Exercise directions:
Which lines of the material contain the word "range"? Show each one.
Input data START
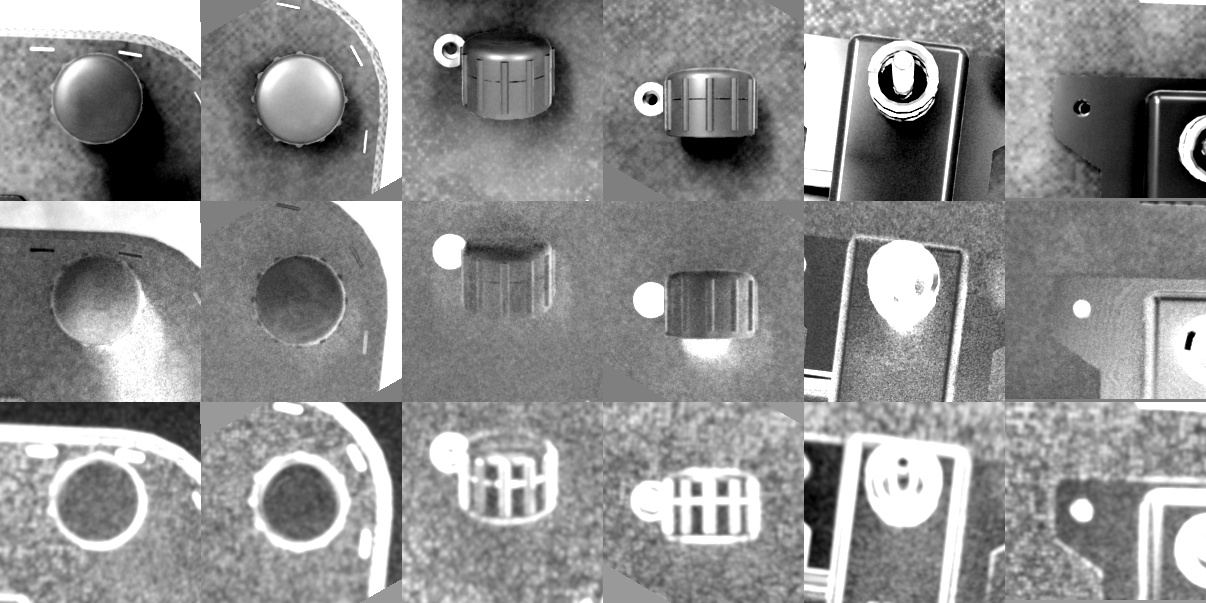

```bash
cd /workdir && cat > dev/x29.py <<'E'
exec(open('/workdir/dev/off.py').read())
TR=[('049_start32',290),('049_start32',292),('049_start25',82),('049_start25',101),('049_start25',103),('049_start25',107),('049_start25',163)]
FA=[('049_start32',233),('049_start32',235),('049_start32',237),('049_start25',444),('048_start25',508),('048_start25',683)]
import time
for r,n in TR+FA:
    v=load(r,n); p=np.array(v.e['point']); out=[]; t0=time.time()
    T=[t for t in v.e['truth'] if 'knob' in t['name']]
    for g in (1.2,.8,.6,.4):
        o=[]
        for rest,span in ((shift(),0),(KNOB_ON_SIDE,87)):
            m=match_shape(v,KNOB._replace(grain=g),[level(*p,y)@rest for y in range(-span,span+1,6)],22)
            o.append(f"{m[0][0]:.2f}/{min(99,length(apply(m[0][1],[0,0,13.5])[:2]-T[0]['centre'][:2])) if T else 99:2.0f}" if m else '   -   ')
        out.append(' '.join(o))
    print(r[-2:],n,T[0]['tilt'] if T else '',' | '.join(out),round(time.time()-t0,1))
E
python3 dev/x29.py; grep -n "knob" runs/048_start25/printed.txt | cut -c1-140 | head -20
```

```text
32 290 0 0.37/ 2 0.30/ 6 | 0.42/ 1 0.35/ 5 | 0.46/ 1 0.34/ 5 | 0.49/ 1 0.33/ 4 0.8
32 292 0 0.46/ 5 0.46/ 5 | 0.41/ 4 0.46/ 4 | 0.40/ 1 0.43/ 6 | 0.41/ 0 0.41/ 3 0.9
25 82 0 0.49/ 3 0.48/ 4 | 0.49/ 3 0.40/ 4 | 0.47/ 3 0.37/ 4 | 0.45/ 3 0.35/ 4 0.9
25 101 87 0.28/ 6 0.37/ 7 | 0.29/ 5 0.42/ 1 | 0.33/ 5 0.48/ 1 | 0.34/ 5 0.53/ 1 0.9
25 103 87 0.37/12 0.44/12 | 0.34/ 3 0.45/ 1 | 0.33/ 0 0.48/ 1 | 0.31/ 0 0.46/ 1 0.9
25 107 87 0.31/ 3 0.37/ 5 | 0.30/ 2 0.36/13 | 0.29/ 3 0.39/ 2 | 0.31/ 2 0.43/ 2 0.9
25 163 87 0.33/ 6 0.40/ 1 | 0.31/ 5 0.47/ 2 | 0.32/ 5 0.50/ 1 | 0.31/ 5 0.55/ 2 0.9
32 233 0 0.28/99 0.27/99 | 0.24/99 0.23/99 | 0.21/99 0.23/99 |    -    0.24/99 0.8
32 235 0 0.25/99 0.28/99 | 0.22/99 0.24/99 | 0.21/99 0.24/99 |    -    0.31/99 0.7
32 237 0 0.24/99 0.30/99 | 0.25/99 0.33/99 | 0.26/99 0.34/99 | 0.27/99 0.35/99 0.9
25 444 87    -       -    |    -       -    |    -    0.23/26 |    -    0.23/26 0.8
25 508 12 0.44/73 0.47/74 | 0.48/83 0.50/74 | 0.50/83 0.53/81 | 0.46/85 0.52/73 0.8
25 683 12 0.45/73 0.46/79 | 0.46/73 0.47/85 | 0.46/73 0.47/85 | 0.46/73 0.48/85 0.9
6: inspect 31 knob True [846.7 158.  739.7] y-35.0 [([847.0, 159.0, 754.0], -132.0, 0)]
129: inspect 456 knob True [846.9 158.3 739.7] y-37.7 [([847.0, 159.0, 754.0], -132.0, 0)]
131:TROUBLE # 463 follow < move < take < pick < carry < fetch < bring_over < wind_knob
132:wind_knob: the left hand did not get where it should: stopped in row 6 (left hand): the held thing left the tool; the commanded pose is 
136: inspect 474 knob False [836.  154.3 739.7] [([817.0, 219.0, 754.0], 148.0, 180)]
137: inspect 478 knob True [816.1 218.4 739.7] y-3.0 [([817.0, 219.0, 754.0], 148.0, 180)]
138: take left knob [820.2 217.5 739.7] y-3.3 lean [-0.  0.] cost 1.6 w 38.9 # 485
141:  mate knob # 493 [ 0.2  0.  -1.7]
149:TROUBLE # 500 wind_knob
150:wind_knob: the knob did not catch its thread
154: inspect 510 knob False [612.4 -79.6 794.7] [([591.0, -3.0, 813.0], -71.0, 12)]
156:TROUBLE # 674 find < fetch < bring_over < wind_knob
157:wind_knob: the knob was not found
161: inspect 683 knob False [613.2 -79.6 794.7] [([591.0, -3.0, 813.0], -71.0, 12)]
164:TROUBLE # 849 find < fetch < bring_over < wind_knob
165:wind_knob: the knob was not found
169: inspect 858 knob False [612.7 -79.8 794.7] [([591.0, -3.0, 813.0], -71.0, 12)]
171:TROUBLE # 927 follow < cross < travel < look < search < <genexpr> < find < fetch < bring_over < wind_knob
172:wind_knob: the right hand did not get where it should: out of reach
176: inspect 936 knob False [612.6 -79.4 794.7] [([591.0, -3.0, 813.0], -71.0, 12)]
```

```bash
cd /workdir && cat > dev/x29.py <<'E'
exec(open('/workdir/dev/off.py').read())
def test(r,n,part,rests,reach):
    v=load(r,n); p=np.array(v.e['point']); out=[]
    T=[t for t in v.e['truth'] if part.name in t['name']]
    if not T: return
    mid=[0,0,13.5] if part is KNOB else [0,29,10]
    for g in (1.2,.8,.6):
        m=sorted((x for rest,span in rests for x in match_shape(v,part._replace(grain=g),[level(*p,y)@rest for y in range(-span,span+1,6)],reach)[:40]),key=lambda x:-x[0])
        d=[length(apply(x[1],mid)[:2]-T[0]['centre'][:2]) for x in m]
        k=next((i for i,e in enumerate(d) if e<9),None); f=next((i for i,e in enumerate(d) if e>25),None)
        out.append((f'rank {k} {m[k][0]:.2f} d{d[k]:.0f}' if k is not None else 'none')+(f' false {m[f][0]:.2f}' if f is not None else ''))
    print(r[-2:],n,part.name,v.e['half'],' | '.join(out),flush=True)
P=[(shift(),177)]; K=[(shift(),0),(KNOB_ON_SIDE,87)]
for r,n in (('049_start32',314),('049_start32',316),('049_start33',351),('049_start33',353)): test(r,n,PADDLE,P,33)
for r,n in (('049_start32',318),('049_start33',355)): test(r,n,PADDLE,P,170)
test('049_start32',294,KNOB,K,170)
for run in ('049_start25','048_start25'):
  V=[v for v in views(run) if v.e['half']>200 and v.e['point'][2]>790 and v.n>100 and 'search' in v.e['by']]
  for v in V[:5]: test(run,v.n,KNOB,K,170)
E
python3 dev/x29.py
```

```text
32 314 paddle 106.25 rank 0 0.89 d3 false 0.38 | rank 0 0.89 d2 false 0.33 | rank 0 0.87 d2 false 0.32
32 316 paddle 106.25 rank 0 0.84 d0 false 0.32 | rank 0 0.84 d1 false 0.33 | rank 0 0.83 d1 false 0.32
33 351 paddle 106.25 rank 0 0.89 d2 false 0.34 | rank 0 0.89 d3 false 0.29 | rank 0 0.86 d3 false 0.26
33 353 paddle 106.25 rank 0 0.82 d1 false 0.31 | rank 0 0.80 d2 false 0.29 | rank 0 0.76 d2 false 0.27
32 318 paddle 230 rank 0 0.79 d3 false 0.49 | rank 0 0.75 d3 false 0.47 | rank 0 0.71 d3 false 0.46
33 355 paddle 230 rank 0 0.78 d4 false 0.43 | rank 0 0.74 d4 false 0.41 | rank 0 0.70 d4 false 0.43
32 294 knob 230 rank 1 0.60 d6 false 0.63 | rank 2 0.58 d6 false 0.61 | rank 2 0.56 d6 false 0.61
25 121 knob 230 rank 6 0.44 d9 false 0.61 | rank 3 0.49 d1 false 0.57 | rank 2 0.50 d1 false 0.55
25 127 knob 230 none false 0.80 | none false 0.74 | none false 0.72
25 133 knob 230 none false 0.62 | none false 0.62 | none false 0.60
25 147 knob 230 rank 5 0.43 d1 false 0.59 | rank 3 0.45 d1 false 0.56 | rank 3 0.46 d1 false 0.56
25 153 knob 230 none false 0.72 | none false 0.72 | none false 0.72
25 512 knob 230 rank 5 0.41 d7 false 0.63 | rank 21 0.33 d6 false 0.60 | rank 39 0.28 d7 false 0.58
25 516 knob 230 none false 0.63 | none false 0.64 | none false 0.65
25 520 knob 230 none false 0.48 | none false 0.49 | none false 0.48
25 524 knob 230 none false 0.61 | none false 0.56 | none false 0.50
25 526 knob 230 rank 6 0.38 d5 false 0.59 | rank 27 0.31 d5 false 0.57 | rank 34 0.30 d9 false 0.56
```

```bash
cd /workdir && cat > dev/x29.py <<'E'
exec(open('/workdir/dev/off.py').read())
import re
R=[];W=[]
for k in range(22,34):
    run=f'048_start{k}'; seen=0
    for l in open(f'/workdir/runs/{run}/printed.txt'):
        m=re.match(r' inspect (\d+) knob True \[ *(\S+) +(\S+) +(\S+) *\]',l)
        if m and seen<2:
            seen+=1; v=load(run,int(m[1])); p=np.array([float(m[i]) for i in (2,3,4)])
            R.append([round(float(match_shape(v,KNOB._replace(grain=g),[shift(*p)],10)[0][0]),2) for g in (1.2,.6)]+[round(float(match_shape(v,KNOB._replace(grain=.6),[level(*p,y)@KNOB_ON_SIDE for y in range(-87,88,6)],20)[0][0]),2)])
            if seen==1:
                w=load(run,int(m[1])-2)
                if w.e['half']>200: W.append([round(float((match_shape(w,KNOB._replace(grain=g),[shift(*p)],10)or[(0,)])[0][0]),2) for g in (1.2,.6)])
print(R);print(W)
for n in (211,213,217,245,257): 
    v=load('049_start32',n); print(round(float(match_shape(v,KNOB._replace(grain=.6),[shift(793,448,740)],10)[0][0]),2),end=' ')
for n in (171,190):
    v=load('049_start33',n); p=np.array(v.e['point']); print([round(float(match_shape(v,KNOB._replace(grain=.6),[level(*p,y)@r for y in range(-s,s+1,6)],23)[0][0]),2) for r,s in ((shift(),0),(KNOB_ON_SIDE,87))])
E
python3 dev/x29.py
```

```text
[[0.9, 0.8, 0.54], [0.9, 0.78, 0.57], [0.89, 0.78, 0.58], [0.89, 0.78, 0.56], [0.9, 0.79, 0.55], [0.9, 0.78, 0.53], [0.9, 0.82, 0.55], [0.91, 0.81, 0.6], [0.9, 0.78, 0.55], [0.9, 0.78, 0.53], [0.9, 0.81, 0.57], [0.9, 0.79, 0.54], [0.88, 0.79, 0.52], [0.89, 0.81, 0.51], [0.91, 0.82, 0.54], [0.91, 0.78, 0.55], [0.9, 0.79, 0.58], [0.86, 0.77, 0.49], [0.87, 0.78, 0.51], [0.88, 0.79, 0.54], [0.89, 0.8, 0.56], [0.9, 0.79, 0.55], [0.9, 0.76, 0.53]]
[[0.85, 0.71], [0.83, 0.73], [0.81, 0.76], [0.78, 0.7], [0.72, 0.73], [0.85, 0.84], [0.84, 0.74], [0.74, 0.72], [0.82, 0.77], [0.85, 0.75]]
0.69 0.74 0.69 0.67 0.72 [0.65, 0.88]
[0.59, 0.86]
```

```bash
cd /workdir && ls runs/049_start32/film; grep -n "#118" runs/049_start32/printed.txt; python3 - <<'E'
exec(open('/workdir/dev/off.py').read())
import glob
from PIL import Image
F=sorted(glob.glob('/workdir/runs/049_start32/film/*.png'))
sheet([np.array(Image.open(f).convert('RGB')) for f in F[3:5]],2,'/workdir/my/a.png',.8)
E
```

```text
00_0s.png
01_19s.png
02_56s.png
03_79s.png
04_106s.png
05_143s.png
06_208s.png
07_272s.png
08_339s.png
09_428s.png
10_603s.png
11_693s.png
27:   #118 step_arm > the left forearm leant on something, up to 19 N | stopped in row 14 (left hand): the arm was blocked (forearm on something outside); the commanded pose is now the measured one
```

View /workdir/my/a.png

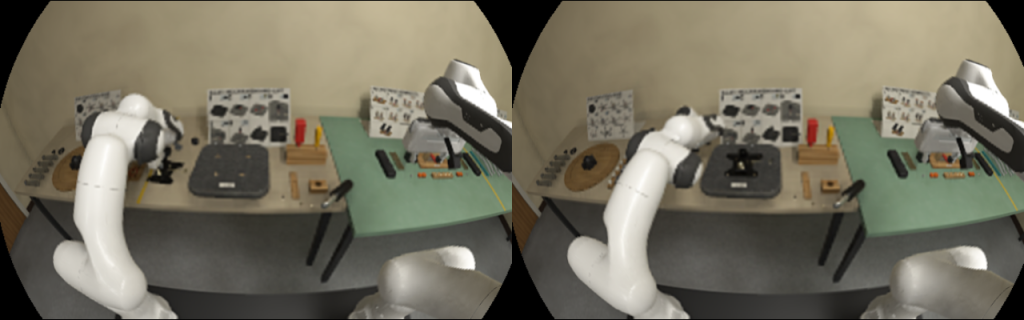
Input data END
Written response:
            m=match_shape(v,KNOB._replace(grain=g),[level(*p,y)@rest for y in range(-span,span+1,6)],22)
        m=sorted((x for rest,span in rests for x in match_shape(v,part._replace(grain=g),[level(*p,y)@rest for y in range(-span,span+1,6)],reach)[:40]),key=lambda x:-x[0])
for k in range(22,34):
            R.append([round(float(match_shape(v,KNOB._replace(grain=g),[shift(*p)],10)[0][0]),2) for g in (1.2,.6)]+[round(float(match_shape(v,KNOB._replace(grain=.6),[level(*p,y)@KNOB_ON_SIDE for y in range(-87,88,6)],20)[0][0]),2)])
    v=load('049_start33',n); p=np.array(v.e['point']); print([round(float(match_shape(v,KNOB._replace(grain=.6),[level(*p,y)@r for y in range(-s,s+1,6)],23)[0][0]),2) for r,s in ((shift(),0),(KNOB_ON_SIDE,87))])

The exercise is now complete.